Ten gevolge van een conflict met president ➝ Johnson nam hij ontslag (Sept. 1867). Maar hij trad weer in dienst tegen de Indianen (1868-’69), werd luitenant-generaal en maakte in het Duitsch hoofdkwartier den oorlog van 1870-’71 mee.
Op zijn sterfbed werd hij tot opperbevelhebber van het leger der Unie bevorderd.Werk: Personal memoirs (2 dln. 1888).
Lit.: Newhall, With general S. in Lee’s last campaign (1866); J. Hergesheimer, S. (1931); Dict. of Amer. biography (XVII, met opg. van lit. en bronnen). Lousse.

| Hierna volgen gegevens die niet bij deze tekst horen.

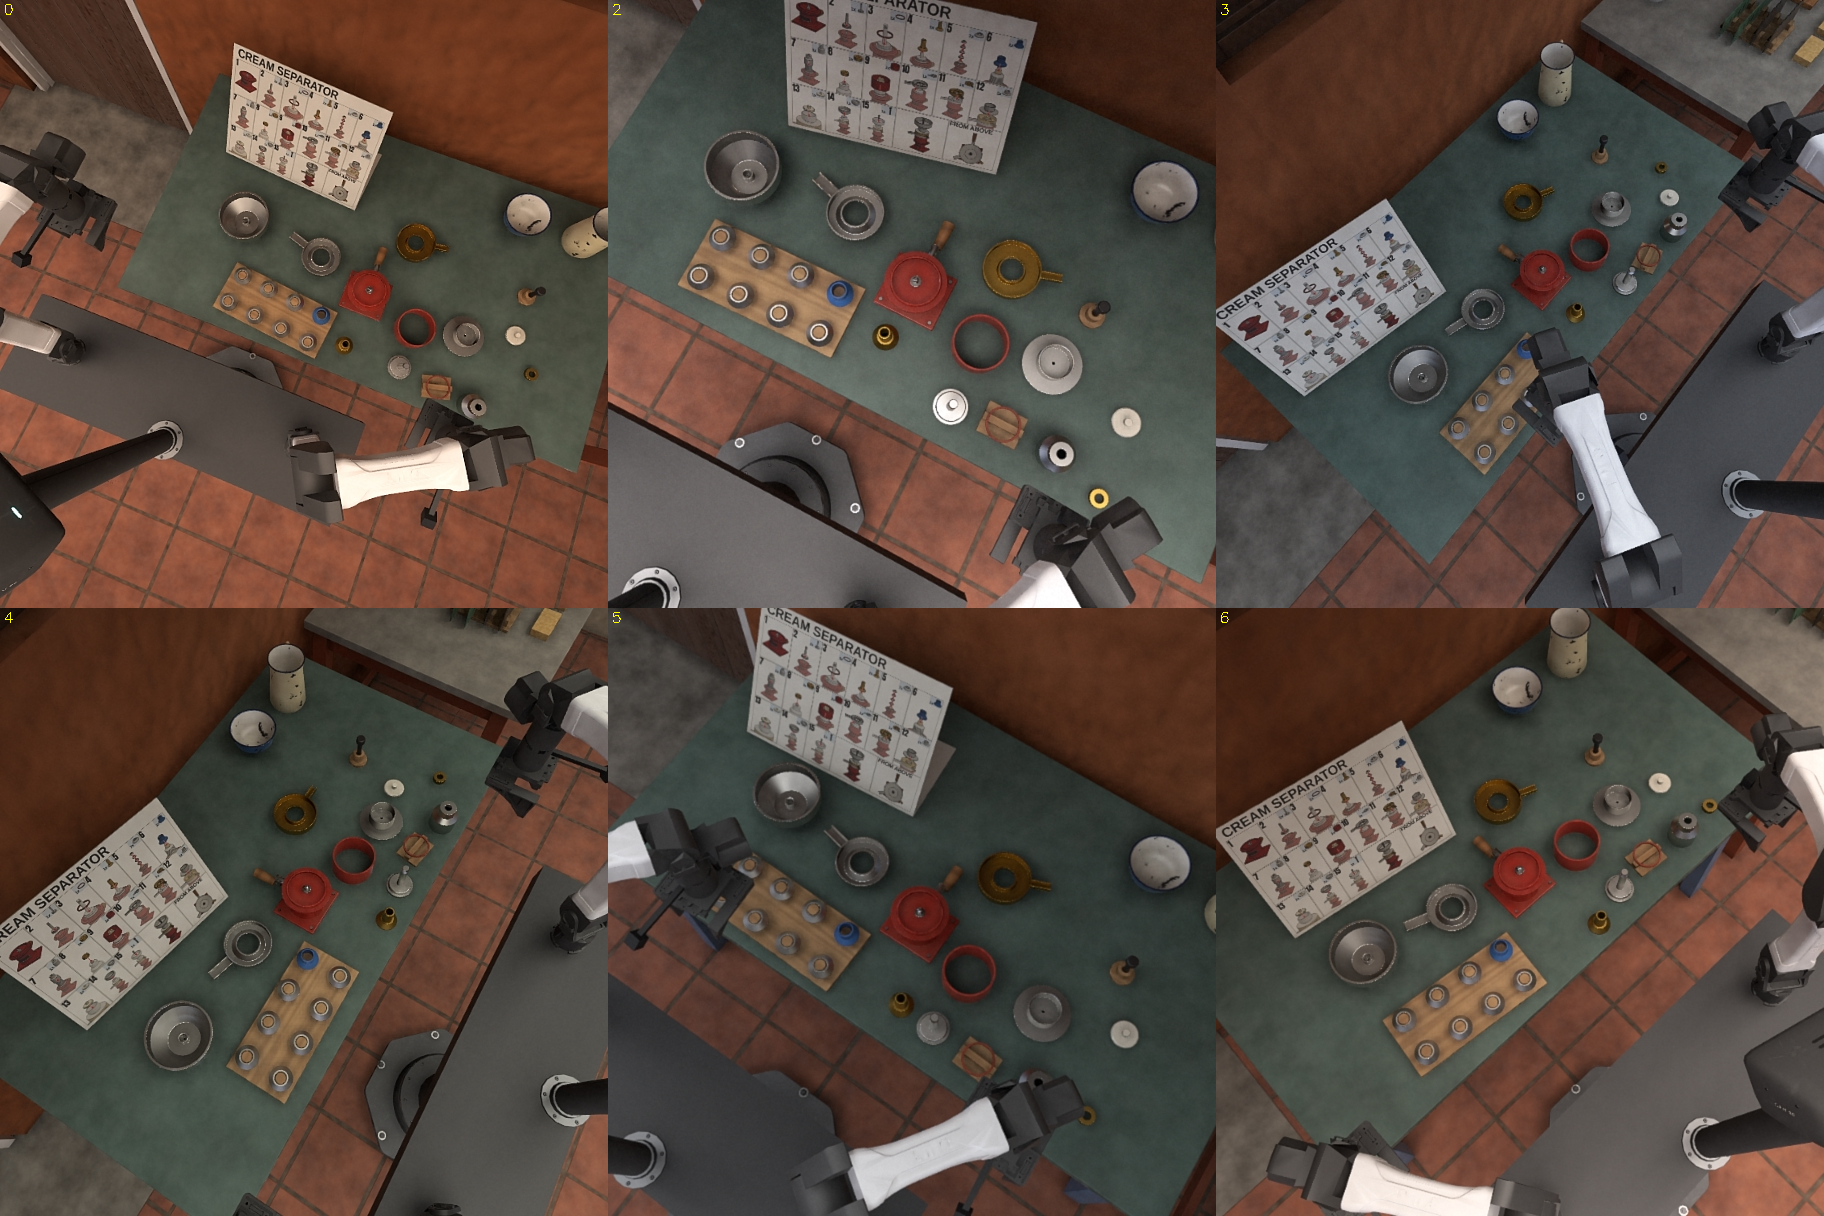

2° Richard Brinsley, Engelsch tooneelschrijver en tooneeldirecteur (Drury Lane Theatre), parlementslid (Whig), en redenaar, de grootmeester van de Engelsche „comedy of manners”, waarin hij met scherp satyrisch vernuft de kleinheid van veel „fatsoenlijke” menschen hekelt. * Sept. 1761 te Dublin, † 7 Juli 1816 te Londen. Schaakte El. Linley, met wie hij met goedkeuring van haar vader trouwde in 1773; zij stierf in 1792, waarna hij hertrouwde. Sheridan zelf stierf in de grootste armoede grootendeels ten gevolge van te groote edelmoedigheid jegens anderen. Zijn karakter en politieke houding moeten bijzonder hoogstaand zijn geweest. Zijn beroemdste blijspelen zijn: The Rivals, The School for Scandal, en The Critic.
Etman.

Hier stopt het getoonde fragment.